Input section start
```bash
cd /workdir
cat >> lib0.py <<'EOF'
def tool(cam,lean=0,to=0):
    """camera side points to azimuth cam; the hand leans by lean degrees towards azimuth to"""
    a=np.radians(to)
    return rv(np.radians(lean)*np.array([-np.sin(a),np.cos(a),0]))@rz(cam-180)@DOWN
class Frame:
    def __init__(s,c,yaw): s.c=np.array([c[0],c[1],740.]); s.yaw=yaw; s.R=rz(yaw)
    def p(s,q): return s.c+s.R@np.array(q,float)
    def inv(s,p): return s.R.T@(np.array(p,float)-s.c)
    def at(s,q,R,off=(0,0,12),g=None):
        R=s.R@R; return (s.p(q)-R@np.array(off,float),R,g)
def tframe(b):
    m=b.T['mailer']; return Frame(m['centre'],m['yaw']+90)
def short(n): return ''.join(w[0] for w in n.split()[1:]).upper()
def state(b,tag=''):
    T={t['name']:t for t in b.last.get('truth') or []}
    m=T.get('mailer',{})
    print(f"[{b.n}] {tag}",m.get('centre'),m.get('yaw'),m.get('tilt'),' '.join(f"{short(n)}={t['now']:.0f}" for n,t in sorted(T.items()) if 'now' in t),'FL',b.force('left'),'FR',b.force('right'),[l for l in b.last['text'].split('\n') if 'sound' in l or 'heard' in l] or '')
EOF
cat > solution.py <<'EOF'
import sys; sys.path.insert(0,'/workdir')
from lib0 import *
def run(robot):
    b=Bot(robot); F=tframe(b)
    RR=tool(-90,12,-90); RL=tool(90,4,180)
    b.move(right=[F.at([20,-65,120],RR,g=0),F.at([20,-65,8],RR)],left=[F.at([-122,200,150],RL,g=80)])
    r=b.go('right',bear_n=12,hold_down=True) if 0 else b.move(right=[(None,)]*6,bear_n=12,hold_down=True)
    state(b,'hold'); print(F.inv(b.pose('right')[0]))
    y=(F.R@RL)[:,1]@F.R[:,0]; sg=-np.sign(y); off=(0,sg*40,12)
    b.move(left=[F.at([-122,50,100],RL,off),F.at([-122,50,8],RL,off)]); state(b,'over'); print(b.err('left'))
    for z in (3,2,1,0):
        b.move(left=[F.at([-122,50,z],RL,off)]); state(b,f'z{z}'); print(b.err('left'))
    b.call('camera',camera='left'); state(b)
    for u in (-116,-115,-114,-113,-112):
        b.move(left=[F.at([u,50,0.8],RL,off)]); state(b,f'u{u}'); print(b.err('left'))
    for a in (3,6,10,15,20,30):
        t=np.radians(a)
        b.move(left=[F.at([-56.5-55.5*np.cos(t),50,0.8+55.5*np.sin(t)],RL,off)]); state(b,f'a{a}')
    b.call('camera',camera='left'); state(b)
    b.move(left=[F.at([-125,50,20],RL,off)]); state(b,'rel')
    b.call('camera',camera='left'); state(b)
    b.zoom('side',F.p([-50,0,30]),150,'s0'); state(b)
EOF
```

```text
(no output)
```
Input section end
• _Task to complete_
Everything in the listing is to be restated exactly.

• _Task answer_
```bash
cd /workdir
cat >> lib0.py <<'EOF'
def tool(cam,lean=0,to=0):
    """camera side points to azimuth cam; the hand leans by lean degrees towards azimuth to"""
    a=np.radians(to)
    return rv(np.radians(lean)*np.array([-np.sin(a),np.cos(a),0]))@rz(cam-180)@DOWN
class Frame:
    def __init__(s,c,yaw): s.c=np.array([c[0],c[1],740.]); s.yaw=yaw; s.R=rz(yaw)
    def p(s,q): return s.c+s.R@np.array(q,float)
    def inv(s,p): return s.R.T@(np.array(p,float)-s.c)
    def at(s,q,R,off=(0,0,12),g=None):
        R=s.R@R; return (s.p(q)-R@np.array(off,float),R,g)
def tframe(b):
    m=b.T['mailer']; return Frame(m['centre'],m['yaw']+90)
def short(n): return ''.join(w[0] for w in n.split()[1:]).upper()
def state(b,tag=''):
    T={t['name']:t for t in b.last.get('truth') or []}
    m=T.get('mailer',{})
    print(f"[{b.n}] {tag}",m.get('centre'),m.get('yaw'),m.get('tilt'),' '.join(f"{short(n)}={t['now']:.0f}" for n,t in sorted(T.items()) if 'now' in t),'FL',b.force('left'),'FR',b.force('right'),[l for l in b.last['text'].split('\n') if 'sound' in l or 'heard' in l] or '')
EOF
cat > solution.py <<'EOF'
import sys; sys.path.insert(0,'/workdir')
from lib0 import *
def run(robot):
    b=Bot(robot); F=tframe(b)
    RR=tool(-90,12,-90); RL=tool(90,4,180)
    b.move(right=[F.at([20,-65,120],RR,g=0),F.at([20,-65,8],RR)],left=[F.at([-122,200,150],RL,g=80)])
    r=b.go('right',bear_n=12,hold_down=True) if 0 else b.move(right=[(None,)]*6,bear_n=12,hold_down=True)
    state(b,'hold'); print(F.inv(b.pose('right')[0]))
    y=(F.R@RL)[:,1]@F.R[:,0]; sg=-np.sign(y); off=(0,sg*40,12)
    b.move(left=[F.at([-122,50,100],RL,off),F.at([-122,50,8],RL,off)]); state(b,'over'); print(b.err('left'))
    for z in (3,2,1,0):
        b.move(left=[F.at([-122,50,z],RL,off)]); state(b,f'z{z}'); print(b.err('left'))
    b.call('camera',camera='left'); state(b)
    for u in (-116,-115,-114,-113,-112):
        b.move(left=[F.at([u,50,0.8],RL,off)]); state(b,f'u{u}'); print(b.err('left'))
    for a in (3,6,10,15,20,30):
        t=np.radians(a)
        b.move(left=[F.at([-56.5-55.5*np.cos(t),50,0.8+55.5*np.sin(t)],RL,off)]); state(b,f'a{a}')
    b.call('camera',camera='left'); state(b)
    b.move(left=[F.at([-125,50,20],RL,off)]); state(b,'rel')
    b.call('camera',camera='left'); state(b)
    b.zoom('side',F.p([-50,0,30]),150,'s0'); state(b)
EOF
```

```text
(no output)
```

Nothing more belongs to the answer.